A condição de reformado, a idade de passagem à
reforma e os rendimentos dos reformados entraram na agenda por variadíssimas
razões, desde a sustentabilidade dos sistemas de segurança social, à demagogia
insensata e insensível do Primeiro-ministro sobre a relação entre descontos e
reformas ou a mais antiga e disparatada referência de Cavaco Silva ao seu
insuficiente rendimento de reformado, que, aliás, o fez, inaceitavelmente,
preferir o rendimento das suas reformas ao miserável vencimento de Presidente.
No Público de hoje aparece um excelente trabalho
com base num Relatório de uma agência europeia mostrando que os preguiçosos
portugueses são os que mais trabalham depois dos 65 anos em toda a União Europeia.
Tal situação decorre do desejo de se manterem activos, contrariando a tese da
preguiça, mas, sobretudo, pela insuficiência da maioria das reformas, perda de
rendimentos provocada pela política em curso, ou seja, continuam a lutar pela
sobrevivência. Estava a escrever isto e a lembrar-me do Velho Zé Marrafa lá do
Meu Alentejo que começou aos nove anos a guardar porcos, já está reformado, mas
precisa de continuar na lida seis dias por semana e vai nos 72.
Recordo que em 2009, segundo dados da Segurança
Social, existiriam em Portugal cerca de 1,8 milhões de pobres, hoje estão bem
acima dos dois milhões, ou seja, com rendimento inferior a 360 €, o limiar de
pobreza, e, curiosamente, o mesmo número de pensionistas. Relativamente a
estes, o valor médio das pensões era de 385 € e só Lisboa e Setúbal
apresentavam valores médios acima do salário mínimo nacional, 450 €, em 2009. A
assimetria era fortemente evidenciada pelo facto de a pensão média mais a
baixa, a de Bragança, ser de 272 € e a mais alta, a de Lisboa, ser de 504 €. Só
quatro concelhos, Lisboa, Setúbal, Porto e Aveiro apresentam valores médios das
pensões acima do limiar de pobreza.
A situação actual ter-se-á obviamente agravado
para muitos milhares de pessoas sendo que aqueles, poucos, que não viram as
pensões ou reformas alteradas as têm com valores baixíssimos e insuficientes
para os retirar da situação de pobreza. Trata-se, ao que parece, do início da
refundação do estado social.
Considerando todo este cenário e para que conste
e antes que a situação se coloque, declaro-me indisponível para me reformar,
quero aceder ao estatuto de irreformável. Por várias razões, das quais relevam.
Se os salários já não são muito elevados as
reformas são ainda mais baixas e anunciam-se cortes nos seus valores.
Não gosto de jogar sueca e dominó e sou alérgico
ao pólen, donde não posso passar o tempo no jardim com outros seniores a jogar
debaixo da sombra.
O valor das reformas não permite o acesso a bens
de cultura, livros, discos e cinema, por exemplo, que me permitissem ocupar o
tempo da reforma.
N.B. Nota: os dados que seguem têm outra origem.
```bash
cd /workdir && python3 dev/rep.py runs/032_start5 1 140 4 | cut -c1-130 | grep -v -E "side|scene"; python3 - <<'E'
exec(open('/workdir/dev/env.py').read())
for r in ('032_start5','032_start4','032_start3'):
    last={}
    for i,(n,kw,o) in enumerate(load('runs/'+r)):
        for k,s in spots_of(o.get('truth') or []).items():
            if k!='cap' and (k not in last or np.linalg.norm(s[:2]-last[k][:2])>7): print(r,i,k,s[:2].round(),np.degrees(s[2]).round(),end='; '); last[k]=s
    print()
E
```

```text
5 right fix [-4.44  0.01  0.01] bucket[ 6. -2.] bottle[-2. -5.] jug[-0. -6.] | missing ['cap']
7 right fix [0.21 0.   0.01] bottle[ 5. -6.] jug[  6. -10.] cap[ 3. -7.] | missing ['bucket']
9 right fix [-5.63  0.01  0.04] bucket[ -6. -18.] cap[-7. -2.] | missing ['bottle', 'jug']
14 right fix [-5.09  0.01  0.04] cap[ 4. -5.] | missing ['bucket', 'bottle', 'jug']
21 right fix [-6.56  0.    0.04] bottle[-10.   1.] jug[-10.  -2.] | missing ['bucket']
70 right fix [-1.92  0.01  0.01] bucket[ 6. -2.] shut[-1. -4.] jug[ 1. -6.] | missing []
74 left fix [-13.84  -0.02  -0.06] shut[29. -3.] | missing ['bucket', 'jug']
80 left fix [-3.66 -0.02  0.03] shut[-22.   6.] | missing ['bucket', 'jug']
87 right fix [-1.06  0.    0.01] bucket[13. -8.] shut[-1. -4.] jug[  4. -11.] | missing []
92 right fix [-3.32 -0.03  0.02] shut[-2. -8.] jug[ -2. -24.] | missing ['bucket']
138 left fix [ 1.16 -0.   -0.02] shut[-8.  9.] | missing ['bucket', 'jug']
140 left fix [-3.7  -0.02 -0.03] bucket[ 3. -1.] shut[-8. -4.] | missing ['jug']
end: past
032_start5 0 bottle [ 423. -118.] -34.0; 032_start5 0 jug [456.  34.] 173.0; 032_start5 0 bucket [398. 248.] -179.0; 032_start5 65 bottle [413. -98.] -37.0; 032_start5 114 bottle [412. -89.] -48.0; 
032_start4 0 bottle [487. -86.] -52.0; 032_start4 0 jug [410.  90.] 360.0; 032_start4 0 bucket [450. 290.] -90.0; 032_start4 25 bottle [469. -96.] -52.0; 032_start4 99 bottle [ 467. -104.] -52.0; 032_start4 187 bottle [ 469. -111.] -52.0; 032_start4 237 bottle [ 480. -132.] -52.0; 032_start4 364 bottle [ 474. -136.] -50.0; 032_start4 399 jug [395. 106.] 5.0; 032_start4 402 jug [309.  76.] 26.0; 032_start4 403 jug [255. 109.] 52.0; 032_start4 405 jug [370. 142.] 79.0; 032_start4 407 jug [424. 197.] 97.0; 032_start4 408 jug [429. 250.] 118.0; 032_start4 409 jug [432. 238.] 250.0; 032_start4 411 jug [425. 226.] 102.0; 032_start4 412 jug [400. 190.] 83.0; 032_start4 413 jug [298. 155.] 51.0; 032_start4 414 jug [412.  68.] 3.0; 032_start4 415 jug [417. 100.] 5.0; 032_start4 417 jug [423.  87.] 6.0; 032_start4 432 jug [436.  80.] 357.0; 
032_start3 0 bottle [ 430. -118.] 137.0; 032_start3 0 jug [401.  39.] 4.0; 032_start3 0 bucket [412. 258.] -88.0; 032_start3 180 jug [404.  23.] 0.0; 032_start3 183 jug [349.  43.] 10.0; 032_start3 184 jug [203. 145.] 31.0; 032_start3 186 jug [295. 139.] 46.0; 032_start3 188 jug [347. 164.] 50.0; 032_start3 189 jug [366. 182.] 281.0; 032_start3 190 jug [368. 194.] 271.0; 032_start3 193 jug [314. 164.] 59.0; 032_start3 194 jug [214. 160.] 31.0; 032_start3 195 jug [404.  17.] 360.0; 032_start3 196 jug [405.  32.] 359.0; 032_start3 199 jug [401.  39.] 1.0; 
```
Depressa me deprimiria.
Os miúdos estarão rapidamente a viver 24 horas
dentro da escola pelo que já nem tomar conta dos netos é uma actividade que
espere pelos reformados.
Provavelmente apelando à responsabilidade social
dos reformados, não tardará um apelo a um movimento de voluntariado no sentido de
continuarem a trabalhar, mas com o actual salário substituído pela reforma, bem
mais baixa, é claro. Gosto muito do que faço, mas quero fazê-lo
profissionalmente e não com um estatuto de voluntário com uma pensão de reforma
debaixo do braço.
As comunidades, de uma forma geral, não estão
preparadas com equipamentos para seniores e os melhores são inacessíveis. O
equipamento social mais utilizado pelos seniores é a sala de espera do Centro
de Saúde. Não me apetece passar nestes espaços parte substantiva dos meus últimos
dias.
Assim, solicito que, enquanto conseguir, me
deixem continuar a trabalhar, não me reformem.